Não há como estabelecer princípios éticos universalmente aceitáveis sem a identificação prévia das ações que são comuns e necessárias à existência individual de todos os seres humanos. Tais ações são transeculares, porque estão presentes em todas as épocas, lugares e condições sendo que, basicamente, referem-se à nutrição, hidratação, salubridade, enroupamento ( em lugares e condições frias ou muito quentes ), copulação e ao descanso e abrigamento. Resumidamente, estas ações são para o benefício do próprio sujeito em sua fisicalidade, o que nos leva a conclusão de que não há como se estabelecer princípios éticos, universalmente reconhecíveis, sem se possibilitar ao sujeito que aja em prol de sua corporeidade.

              Além disso, o sujeito também interage com a corporeidade alheia e age para suprir o desejo de adquirir objetos, seres vivos e imóveis, o que é uma forma psicológica de auto-expansão. Este tipo de ação é mais uma das modalidades de ação para si ou em prol de si e pode se dar tanto de forma individualista e egoísta, quanto de forma coletivista e altruísta.

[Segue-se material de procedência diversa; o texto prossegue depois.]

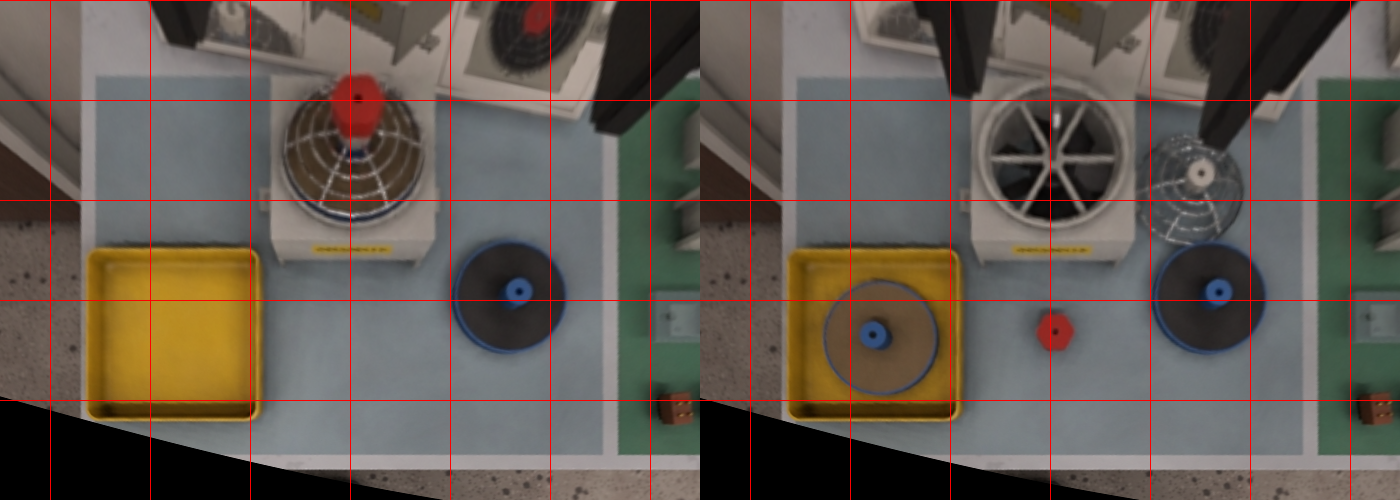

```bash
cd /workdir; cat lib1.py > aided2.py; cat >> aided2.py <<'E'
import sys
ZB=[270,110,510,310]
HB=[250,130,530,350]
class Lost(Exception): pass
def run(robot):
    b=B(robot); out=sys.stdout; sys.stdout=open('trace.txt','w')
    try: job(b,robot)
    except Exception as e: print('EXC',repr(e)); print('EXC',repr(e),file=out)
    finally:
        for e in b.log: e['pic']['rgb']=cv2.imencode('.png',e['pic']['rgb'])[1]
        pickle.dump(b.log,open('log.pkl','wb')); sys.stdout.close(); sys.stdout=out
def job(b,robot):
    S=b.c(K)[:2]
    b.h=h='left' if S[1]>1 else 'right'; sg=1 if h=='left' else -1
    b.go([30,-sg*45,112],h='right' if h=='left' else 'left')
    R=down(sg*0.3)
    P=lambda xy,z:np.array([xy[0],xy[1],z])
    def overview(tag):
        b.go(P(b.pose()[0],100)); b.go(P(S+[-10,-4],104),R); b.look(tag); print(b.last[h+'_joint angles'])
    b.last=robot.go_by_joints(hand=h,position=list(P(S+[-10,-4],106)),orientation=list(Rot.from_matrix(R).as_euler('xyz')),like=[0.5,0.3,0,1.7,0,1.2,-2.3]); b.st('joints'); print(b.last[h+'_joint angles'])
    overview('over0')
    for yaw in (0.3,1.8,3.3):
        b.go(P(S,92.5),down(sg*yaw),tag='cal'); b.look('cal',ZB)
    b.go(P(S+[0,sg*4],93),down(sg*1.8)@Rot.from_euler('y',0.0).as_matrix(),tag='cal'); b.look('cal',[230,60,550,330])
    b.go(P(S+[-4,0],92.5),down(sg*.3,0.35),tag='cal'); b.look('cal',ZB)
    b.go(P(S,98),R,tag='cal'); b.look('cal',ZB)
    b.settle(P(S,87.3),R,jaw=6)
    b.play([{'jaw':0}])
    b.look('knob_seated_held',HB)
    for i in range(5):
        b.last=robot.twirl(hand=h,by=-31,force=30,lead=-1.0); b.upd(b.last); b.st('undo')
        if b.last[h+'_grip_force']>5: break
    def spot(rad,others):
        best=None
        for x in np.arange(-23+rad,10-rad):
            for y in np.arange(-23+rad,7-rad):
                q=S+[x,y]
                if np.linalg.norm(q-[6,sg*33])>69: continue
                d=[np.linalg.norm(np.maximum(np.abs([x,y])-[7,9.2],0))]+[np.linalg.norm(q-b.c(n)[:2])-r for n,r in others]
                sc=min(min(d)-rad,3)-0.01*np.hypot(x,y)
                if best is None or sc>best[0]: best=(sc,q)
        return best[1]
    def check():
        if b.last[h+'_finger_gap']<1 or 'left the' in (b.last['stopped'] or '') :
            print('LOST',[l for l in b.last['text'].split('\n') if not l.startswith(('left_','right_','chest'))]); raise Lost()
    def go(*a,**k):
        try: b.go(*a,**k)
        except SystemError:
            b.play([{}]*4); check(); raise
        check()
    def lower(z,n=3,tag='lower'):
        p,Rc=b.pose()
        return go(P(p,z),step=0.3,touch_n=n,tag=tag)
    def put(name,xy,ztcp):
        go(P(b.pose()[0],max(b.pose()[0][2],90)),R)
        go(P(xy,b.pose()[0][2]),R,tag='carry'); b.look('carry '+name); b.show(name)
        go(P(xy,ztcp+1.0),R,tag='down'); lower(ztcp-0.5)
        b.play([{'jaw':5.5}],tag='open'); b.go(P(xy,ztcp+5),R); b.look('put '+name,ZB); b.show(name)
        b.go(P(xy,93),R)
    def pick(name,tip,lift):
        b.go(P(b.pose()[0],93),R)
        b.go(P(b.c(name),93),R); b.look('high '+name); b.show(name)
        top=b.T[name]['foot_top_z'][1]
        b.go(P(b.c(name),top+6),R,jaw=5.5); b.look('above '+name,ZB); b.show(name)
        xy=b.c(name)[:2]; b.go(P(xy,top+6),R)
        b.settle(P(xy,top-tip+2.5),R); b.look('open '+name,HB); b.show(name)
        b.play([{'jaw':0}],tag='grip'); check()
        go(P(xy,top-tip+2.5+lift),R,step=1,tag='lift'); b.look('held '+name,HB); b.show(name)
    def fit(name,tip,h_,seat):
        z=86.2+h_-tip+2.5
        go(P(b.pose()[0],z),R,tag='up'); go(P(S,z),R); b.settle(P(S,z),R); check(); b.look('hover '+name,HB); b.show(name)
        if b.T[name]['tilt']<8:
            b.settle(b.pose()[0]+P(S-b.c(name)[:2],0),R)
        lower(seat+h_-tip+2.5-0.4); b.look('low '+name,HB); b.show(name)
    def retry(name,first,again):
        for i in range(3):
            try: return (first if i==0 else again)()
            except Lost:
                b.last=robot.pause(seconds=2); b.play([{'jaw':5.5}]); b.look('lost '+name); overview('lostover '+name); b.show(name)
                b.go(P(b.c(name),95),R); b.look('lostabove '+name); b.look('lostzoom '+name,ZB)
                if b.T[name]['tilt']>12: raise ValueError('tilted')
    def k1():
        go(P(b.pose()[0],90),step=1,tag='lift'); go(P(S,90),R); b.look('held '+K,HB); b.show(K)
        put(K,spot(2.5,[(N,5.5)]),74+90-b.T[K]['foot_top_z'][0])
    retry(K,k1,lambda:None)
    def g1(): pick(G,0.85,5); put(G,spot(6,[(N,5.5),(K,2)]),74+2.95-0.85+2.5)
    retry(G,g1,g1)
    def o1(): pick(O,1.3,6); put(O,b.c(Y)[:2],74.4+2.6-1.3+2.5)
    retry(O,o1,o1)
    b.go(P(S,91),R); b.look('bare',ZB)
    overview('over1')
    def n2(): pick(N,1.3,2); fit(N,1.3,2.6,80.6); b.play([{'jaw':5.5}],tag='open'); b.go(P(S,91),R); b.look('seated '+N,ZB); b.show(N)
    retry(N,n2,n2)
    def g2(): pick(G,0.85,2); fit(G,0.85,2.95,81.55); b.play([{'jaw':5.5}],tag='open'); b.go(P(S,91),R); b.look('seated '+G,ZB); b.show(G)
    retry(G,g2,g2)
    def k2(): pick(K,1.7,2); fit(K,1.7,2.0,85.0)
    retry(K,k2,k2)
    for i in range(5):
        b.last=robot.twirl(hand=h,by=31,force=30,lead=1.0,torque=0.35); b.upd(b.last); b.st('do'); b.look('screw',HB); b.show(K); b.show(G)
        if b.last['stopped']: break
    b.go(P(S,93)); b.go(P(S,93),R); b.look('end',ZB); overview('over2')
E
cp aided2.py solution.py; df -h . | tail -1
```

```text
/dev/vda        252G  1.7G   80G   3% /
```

             Um outro aspecto que deve ser destacado é que todo sujeito sente, pensa, age, crê, imagina, julga e reconhece o mundo enquanto ele mesmo, o que significa que ele tem consciência de si e como tal a si pertence. Consequentemente, também, não há como se estabelecer princípios éticos universalmente aceitáveis sem se reconhecer a condição de auto pertencimento do mesmo e a consequente inviolabilidade corporal.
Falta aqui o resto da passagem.